Twitter Literature? Famous First Lines.

While you may not Twitter, TwitterLit is a clever diversion for the literary minded amongst us.

Several times each day, a first line of a book is posted, emailed or tweeted. A link is provided to
Amazon too so you can follow through and know what the title and who the author is.

It's fascinating to see what initial words hook us, or deter us.



What would be the first line of your novel or biography?

Click here for the 100 best first lines too.

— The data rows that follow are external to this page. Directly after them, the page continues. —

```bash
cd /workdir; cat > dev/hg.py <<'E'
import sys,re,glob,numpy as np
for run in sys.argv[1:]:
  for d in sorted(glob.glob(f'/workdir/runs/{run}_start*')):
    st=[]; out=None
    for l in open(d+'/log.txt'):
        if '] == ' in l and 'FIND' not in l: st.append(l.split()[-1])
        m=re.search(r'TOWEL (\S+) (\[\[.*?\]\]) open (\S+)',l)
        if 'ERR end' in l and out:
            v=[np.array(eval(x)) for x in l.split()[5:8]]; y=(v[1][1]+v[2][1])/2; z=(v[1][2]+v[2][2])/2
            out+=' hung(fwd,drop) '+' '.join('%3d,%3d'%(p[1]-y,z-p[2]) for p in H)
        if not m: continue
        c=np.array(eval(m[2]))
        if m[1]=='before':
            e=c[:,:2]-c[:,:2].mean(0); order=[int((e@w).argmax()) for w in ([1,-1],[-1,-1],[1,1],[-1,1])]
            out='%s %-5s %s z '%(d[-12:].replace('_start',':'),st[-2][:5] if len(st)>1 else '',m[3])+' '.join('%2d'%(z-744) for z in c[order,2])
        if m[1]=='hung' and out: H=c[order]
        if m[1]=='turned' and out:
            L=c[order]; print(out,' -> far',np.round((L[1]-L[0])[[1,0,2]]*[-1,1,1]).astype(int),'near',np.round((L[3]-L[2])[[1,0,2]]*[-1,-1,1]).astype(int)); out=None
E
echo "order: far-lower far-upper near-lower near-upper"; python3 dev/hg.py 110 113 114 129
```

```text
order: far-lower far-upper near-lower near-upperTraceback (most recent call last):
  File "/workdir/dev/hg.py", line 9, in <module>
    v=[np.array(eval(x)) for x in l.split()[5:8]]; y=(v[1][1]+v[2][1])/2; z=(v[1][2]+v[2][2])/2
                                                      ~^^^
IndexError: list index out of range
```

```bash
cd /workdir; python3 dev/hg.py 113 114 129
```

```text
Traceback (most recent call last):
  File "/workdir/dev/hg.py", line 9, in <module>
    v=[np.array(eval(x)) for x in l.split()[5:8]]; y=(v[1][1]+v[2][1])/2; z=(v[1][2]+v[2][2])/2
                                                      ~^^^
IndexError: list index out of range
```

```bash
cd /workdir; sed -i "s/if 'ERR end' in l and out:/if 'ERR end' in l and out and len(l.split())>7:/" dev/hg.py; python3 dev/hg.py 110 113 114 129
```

I've included a few.

Following are 13 of the 100 best first lines from novels, as decided by the American Book Review, a nonprofit journal published at the Unit for Contemporary Literature at Illinois State University:

1. Call me Ishmael. - Herman Melville, Moby-Dick(1851)

2. It is a truth universally acknowledged, that a single man in possession of a good fortune, must be in want of a wife. - Jane Austen, Pride and Prejudice (1813)

3. A screaming comes across the sky. - Thomas Pynchon, Gravity's Rainbow (1973)

4. Many years later, as he faced the firing squad, Colonel Aureliano Buendía was to remember that distant afternoon when his father took him to discover ice. - Gabriel García Márquez, One Hundred Years of Solitude (1967; trans. Gregory Rabassa)

5. Lolita, light of my life, fire of my loins. - Vladimir Nabokov, Lolita (1955)

6. Happy families are all alike; every unhappy family is unhappy in its own way. - Leo Tolstoy, Anna Karenina (1877; trans. Constance Garnett)

7. riverrun, past Eve and Adam's, from swerve of shore to bend of bay, brings us by a commodius vicus of recirculation back to Howth Castle and Environs. - James Joyce, Finnegans Wake (1939)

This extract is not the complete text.